Anticodon: Three-base sequence complementary to the mRNA codon.
Aminoacyl-tRNA synthetases: Enzymes that attach the correct amino acid to each tRNA.

Codons and Anticodons
Codons are found on mRNA, while anticodons are found on tRNA. Their base-pairing ensures the correct amino acid is incorporated into the growing polypeptide chain.
Example: If the mRNA codon is 5′–AUG–3′, the tRNA anticodon is 3′–UAC–5′.

Ribosome Structure and tRNA Binding Sites
The ribosome has three binding sites for tRNA:
A site (Aminoacyl): Entry site for charged tRNA.
P site (Peptidyl): Holds tRNA with the growing polypeptide chain.
E site (Exit): Site where uncharged tRNA exits the ribosome.

Elongation Cycle
During elongation, the ribosome moves along the mRNA in the 5′ to 3′ direction, adding one amino acid per codon. Peptidyl transferase catalyzes peptide bond formation, and translocation shifts the ribosome to the next codon.
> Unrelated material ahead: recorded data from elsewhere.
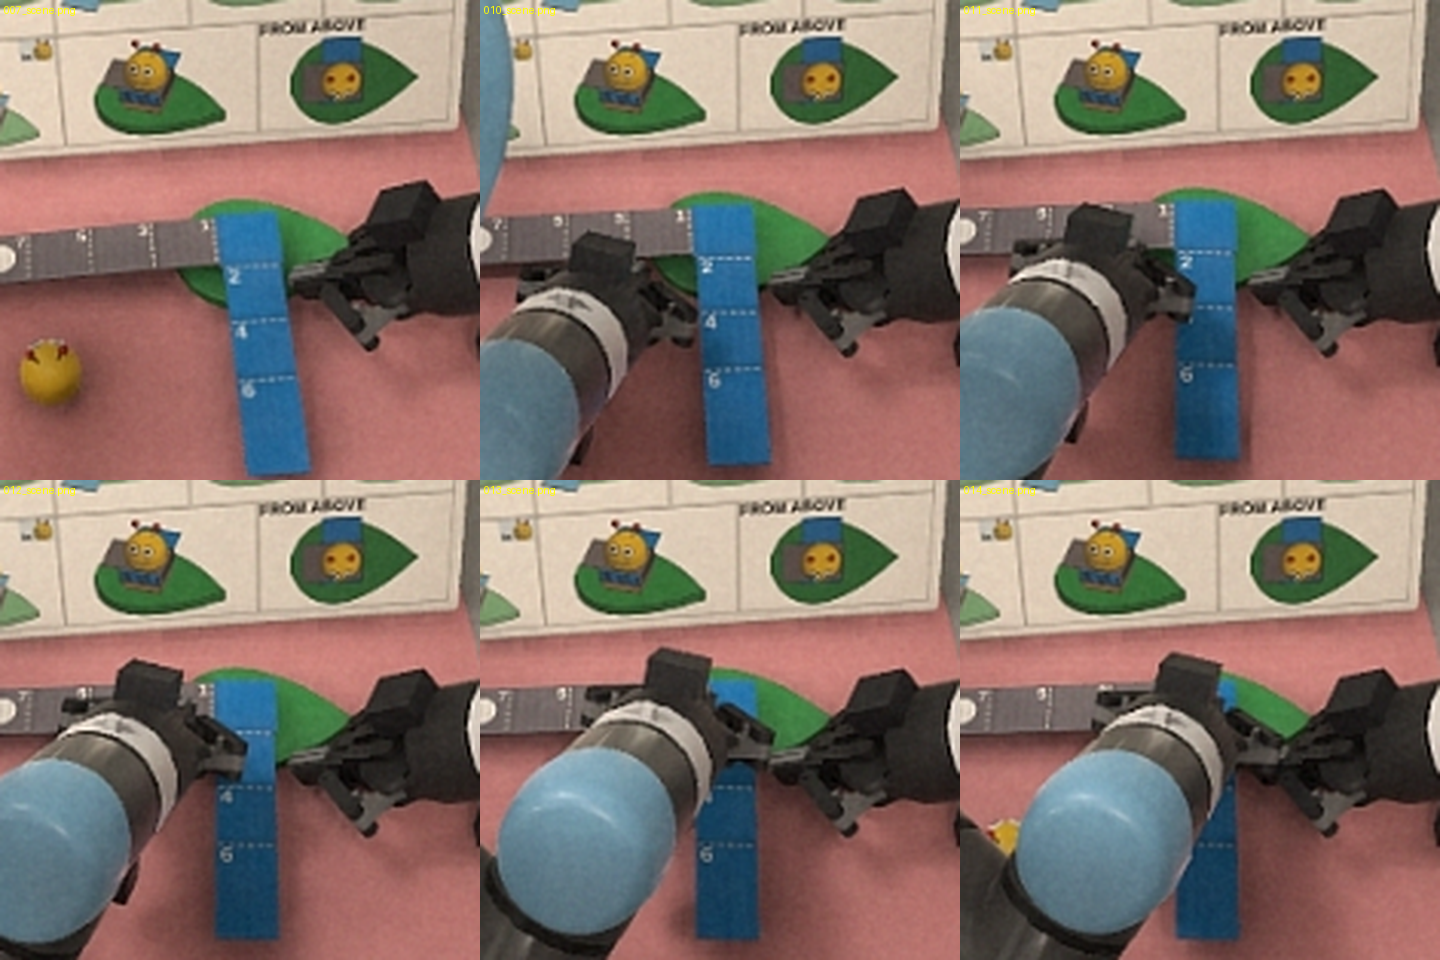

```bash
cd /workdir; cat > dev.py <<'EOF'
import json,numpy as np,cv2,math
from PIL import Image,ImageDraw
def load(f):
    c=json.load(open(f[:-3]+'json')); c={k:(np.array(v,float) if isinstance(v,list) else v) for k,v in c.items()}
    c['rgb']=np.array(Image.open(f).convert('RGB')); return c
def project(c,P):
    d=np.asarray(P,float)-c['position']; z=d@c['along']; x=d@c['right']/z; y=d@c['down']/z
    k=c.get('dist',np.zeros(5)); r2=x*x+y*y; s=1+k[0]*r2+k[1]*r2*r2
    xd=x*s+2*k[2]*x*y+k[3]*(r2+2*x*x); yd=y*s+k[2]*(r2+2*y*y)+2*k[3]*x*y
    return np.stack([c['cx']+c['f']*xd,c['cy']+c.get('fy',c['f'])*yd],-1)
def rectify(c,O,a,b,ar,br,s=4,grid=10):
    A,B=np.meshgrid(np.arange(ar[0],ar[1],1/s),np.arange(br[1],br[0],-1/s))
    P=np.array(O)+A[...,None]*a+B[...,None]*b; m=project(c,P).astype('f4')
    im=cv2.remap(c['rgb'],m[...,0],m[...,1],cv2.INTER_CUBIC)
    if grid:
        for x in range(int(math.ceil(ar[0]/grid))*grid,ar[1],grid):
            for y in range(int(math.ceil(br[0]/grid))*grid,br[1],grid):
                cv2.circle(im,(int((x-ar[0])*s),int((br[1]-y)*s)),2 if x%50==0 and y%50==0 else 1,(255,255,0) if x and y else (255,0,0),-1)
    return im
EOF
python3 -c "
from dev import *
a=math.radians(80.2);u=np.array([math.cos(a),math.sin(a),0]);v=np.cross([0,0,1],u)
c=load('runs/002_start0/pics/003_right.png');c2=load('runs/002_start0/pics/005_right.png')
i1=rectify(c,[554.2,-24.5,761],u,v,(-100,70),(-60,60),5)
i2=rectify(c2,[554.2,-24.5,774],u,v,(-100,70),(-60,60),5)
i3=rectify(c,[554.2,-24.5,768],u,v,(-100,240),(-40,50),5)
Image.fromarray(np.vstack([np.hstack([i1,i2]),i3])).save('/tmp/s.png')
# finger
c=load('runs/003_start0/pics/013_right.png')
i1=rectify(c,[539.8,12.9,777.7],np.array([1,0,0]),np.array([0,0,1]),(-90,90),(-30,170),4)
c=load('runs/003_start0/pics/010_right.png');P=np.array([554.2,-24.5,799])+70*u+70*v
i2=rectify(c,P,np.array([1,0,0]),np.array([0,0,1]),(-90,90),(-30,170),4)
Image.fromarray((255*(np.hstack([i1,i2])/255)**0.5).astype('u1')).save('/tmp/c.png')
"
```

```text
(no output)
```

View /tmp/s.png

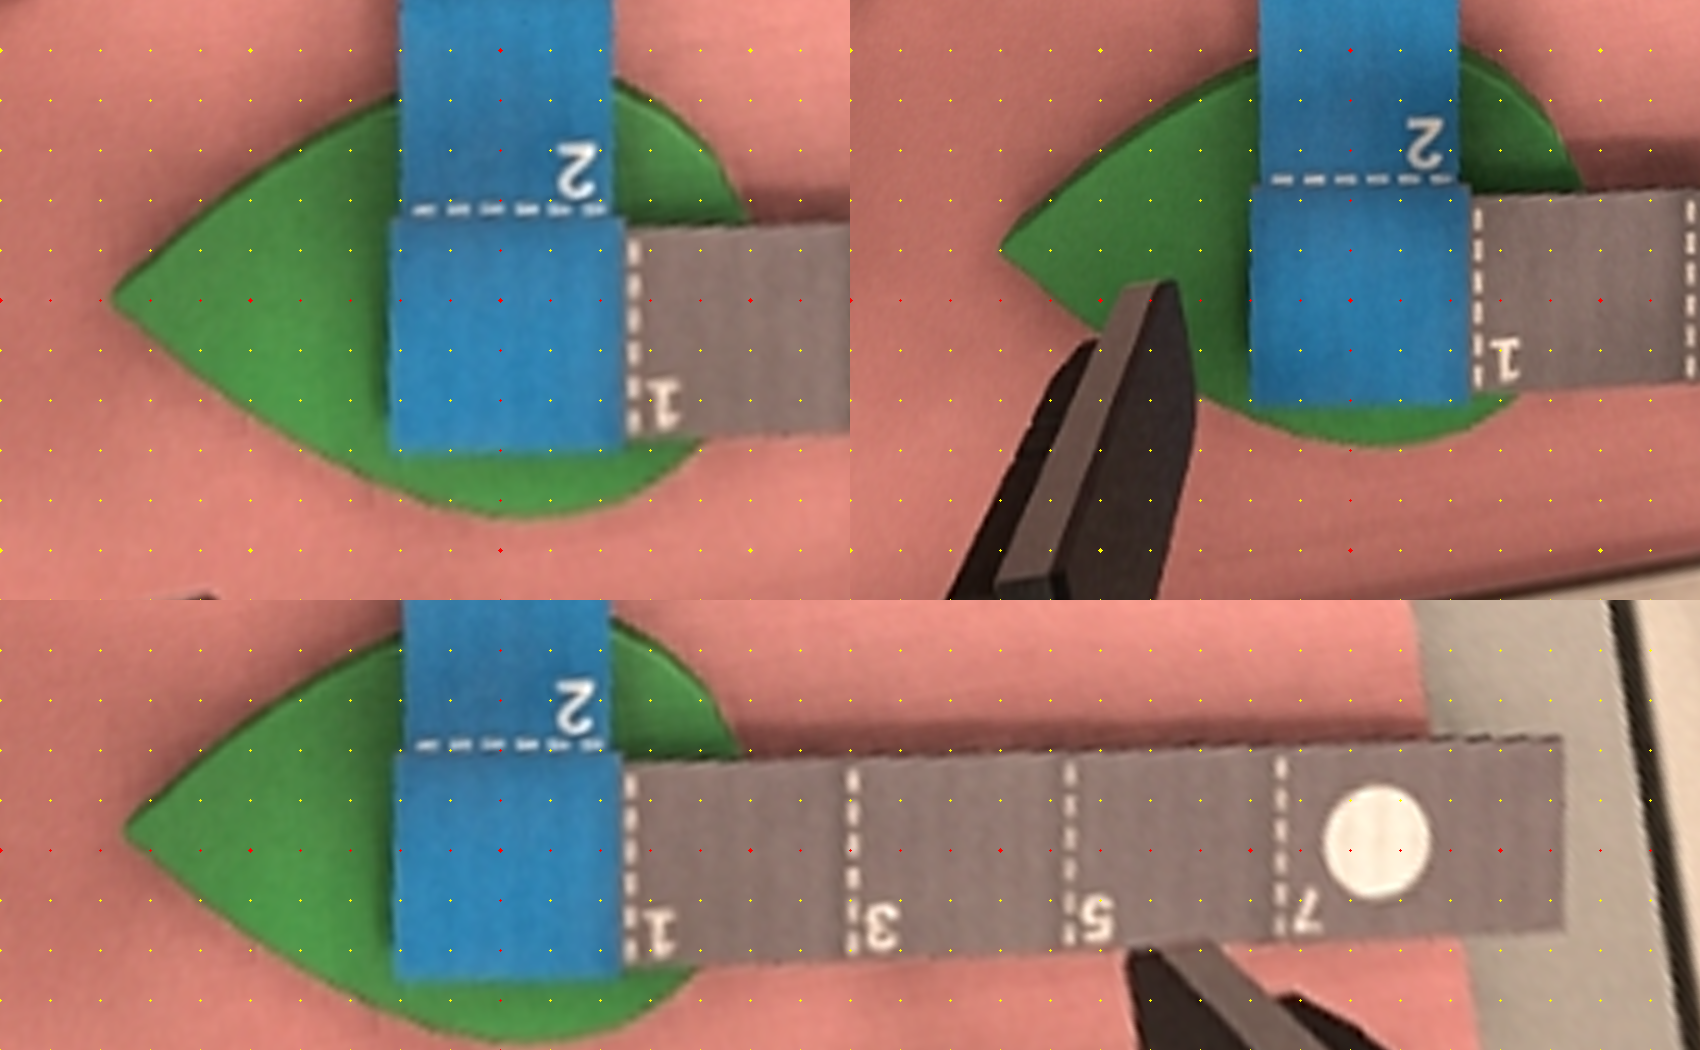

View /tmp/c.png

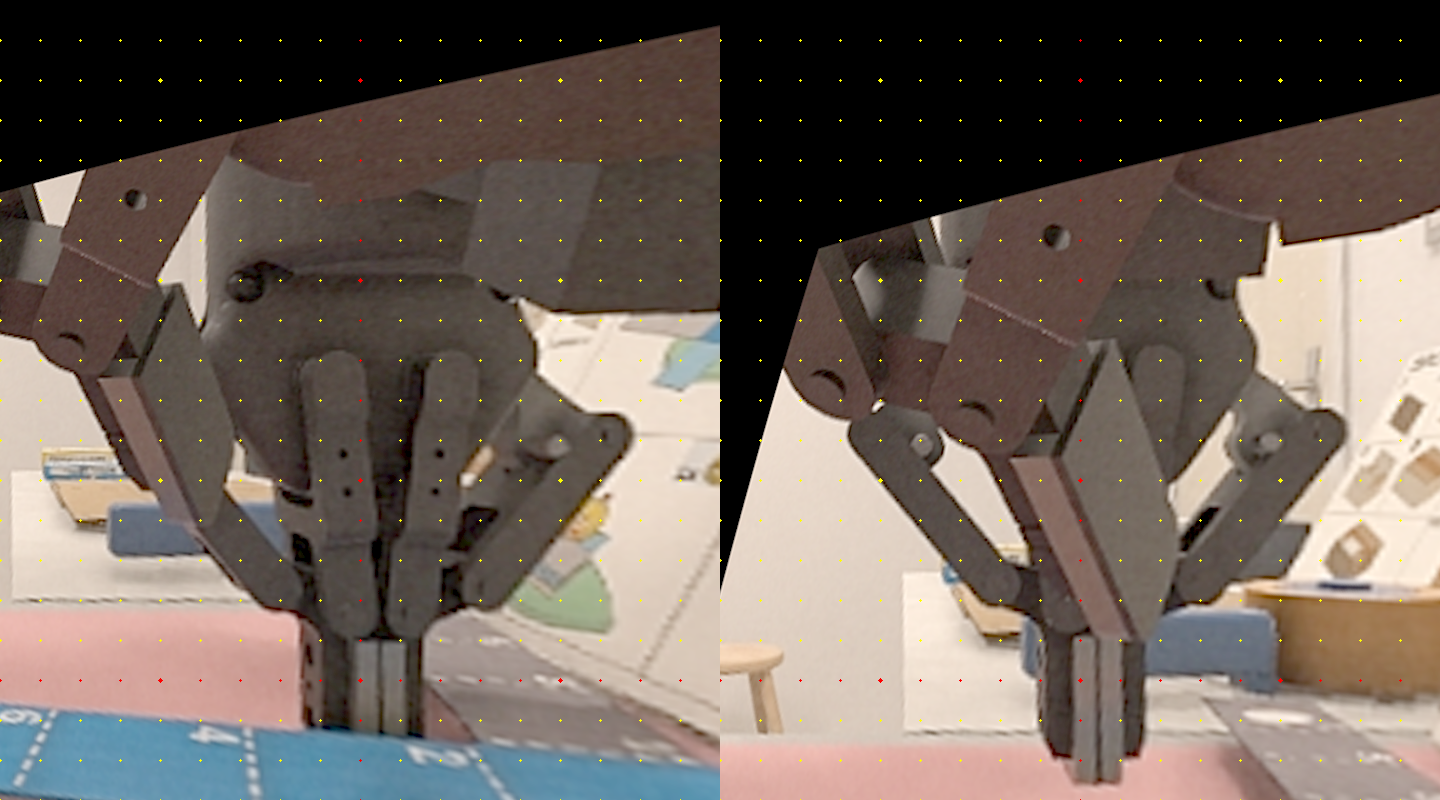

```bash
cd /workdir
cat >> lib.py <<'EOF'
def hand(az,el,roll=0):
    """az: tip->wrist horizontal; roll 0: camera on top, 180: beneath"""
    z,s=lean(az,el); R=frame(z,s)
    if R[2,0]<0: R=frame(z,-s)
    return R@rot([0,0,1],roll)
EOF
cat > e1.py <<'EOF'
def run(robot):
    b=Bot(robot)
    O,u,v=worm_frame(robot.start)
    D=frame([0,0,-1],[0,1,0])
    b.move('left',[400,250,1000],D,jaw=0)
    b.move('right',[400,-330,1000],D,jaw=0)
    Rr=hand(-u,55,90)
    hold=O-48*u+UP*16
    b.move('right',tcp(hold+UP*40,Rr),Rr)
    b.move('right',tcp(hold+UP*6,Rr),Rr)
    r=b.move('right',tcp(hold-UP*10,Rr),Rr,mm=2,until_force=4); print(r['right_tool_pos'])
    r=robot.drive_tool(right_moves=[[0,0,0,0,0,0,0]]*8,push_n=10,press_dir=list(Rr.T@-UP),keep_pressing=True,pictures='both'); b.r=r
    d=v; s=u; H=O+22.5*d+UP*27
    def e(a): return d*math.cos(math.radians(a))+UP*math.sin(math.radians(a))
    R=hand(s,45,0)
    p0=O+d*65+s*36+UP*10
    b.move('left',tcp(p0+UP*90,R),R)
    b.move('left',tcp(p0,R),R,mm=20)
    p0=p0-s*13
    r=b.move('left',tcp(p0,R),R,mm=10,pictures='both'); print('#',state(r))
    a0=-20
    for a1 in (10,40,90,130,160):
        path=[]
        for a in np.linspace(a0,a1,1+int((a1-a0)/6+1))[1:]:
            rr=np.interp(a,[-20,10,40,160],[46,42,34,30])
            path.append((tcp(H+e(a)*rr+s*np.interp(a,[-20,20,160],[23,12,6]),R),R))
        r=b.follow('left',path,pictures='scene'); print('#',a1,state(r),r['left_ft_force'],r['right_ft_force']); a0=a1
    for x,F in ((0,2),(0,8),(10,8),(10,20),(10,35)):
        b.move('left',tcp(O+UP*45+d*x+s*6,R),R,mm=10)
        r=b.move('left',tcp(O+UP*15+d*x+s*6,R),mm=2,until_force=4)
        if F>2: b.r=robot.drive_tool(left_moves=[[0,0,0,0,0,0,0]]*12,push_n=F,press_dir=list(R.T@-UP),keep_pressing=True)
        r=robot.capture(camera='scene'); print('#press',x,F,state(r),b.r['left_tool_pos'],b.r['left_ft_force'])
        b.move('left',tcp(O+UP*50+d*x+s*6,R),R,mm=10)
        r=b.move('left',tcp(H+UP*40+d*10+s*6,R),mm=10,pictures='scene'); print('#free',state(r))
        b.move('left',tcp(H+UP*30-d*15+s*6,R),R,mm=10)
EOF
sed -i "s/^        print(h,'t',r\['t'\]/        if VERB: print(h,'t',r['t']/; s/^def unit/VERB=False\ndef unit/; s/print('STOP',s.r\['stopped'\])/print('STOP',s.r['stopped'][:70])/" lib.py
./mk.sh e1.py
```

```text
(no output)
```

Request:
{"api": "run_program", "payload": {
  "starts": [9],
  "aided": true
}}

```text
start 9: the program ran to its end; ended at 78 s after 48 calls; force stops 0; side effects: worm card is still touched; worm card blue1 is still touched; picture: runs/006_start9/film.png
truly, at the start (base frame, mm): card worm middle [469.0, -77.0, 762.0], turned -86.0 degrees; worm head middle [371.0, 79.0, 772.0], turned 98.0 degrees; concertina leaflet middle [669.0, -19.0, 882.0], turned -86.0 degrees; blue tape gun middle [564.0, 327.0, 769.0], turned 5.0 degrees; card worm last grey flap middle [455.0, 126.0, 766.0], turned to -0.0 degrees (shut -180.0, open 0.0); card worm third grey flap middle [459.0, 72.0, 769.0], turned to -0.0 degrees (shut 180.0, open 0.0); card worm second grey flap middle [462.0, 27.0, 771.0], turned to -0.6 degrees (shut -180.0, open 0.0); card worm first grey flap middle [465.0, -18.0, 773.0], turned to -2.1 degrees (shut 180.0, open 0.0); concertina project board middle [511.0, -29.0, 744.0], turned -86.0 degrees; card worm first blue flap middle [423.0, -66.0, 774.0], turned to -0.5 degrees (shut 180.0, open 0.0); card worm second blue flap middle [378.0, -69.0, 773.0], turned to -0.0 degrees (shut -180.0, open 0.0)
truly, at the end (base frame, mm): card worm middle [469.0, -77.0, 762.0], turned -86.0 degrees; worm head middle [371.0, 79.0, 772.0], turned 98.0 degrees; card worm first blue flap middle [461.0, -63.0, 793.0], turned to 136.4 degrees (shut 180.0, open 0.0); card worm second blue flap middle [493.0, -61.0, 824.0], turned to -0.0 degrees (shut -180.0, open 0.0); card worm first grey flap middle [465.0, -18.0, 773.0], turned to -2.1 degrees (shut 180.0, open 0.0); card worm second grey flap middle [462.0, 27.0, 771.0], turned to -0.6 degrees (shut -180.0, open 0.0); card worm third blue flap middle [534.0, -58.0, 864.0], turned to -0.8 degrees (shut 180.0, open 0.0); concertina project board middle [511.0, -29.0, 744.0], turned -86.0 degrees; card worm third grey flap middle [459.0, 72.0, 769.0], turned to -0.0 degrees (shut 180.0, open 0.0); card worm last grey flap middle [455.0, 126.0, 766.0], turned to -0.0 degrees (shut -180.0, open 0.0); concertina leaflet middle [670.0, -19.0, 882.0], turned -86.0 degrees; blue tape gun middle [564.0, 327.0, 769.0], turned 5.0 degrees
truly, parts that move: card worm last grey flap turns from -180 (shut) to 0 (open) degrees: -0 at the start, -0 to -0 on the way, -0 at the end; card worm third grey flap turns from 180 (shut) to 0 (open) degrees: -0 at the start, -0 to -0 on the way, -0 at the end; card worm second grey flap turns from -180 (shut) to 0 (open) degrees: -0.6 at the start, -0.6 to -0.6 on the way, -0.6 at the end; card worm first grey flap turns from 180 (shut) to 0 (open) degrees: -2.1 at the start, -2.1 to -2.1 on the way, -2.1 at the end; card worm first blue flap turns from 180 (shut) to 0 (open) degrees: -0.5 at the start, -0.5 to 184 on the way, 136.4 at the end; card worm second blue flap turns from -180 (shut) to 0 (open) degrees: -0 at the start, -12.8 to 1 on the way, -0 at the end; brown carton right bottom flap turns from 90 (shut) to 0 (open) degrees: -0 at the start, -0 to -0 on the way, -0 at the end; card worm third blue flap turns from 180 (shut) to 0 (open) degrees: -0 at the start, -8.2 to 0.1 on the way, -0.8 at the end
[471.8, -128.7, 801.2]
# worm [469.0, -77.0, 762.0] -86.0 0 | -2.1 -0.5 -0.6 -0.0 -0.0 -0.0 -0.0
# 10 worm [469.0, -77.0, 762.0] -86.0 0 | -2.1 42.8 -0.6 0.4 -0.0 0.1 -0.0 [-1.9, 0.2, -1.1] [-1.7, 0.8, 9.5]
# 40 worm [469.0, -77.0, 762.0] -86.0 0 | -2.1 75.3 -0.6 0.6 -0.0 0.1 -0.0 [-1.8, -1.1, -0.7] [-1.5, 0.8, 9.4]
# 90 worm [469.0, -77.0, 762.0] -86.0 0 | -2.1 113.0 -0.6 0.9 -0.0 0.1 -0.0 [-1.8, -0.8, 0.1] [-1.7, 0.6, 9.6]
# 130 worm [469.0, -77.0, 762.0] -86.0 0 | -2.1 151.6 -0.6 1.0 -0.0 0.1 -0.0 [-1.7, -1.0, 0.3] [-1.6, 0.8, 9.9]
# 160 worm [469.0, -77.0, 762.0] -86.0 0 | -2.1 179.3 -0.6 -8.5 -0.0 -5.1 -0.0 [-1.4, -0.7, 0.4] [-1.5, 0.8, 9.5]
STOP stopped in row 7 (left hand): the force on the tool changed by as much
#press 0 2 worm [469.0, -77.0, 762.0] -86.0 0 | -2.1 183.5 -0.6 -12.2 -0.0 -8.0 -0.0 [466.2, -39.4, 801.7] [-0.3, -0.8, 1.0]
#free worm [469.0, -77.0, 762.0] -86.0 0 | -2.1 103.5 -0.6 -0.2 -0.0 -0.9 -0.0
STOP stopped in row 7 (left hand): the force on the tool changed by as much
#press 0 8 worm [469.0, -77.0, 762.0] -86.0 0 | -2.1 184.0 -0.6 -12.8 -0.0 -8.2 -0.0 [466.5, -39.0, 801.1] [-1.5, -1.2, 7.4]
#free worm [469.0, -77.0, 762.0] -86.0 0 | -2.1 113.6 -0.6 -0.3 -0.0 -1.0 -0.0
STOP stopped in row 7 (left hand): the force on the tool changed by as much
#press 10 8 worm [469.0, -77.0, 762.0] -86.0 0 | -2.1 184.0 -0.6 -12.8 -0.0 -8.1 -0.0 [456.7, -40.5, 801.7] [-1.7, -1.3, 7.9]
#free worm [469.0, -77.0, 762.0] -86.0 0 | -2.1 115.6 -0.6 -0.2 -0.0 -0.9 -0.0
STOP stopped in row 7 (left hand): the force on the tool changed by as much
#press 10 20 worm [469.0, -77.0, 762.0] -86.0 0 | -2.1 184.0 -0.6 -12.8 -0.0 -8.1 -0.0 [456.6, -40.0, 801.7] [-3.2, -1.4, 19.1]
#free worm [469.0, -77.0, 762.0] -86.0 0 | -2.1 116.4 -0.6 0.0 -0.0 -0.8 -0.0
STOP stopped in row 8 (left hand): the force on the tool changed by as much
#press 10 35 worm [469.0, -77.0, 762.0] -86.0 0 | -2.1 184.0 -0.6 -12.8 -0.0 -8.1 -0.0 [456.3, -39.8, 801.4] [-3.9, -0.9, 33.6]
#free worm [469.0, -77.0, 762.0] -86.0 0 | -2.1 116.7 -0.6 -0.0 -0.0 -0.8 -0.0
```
Termination of Translation
Translation ends when a stop codon enters the A site. No tRNA matches these codons; instead, release factors bind, triggering hydrolysis of the bond between the peptide and tRNA, releasing the polypeptide and disassembling the ribosome.
Release Factors: RF1 or RF2 recognize stop codons; RF3 + GTP promote ribosome disassembly.

Practice: Using the Genetic Code
Translating mRNA Sequences
To translate an mRNA sequence, identify the start codon (AUG), read codons in the correct frame, and use the genetic code table to determine the amino acid sequence. Translation stops at the first stop codon encountered.
Example: mRNA 5′–AUG GGC UUU UAA–3′ translates to Met – Gly – Phe – Stop.

Summary Table: Key Features of Prokaryotic Translation
Feature | Description |
|---|---|
Start Codon | AUG (codes for fMet in bacteria) |
Stop Codons | UAA, UAG, UGA |
Shine–Dalgarno Sequence | Purine-rich sequence in 5′ UTR; aligns ribosome with start codon |
tRNA | Adaptor molecule with anticodon and amino acid attachment site |
Ribosome Sites | A (aminoacyl), P (peptidyl), E (exit) |
Release Factors | RF1, RF2, RF3 (terminate translation) |
Additional info:
In prokaryotes, the first methionine is formylated (fMet) to distinguish the start of translation from internal methionines.
Frameshift mutations can result from insertions or deletions that are not multiples of three nucleotides, altering the reading frame and potentially producing nonfunctional proteins.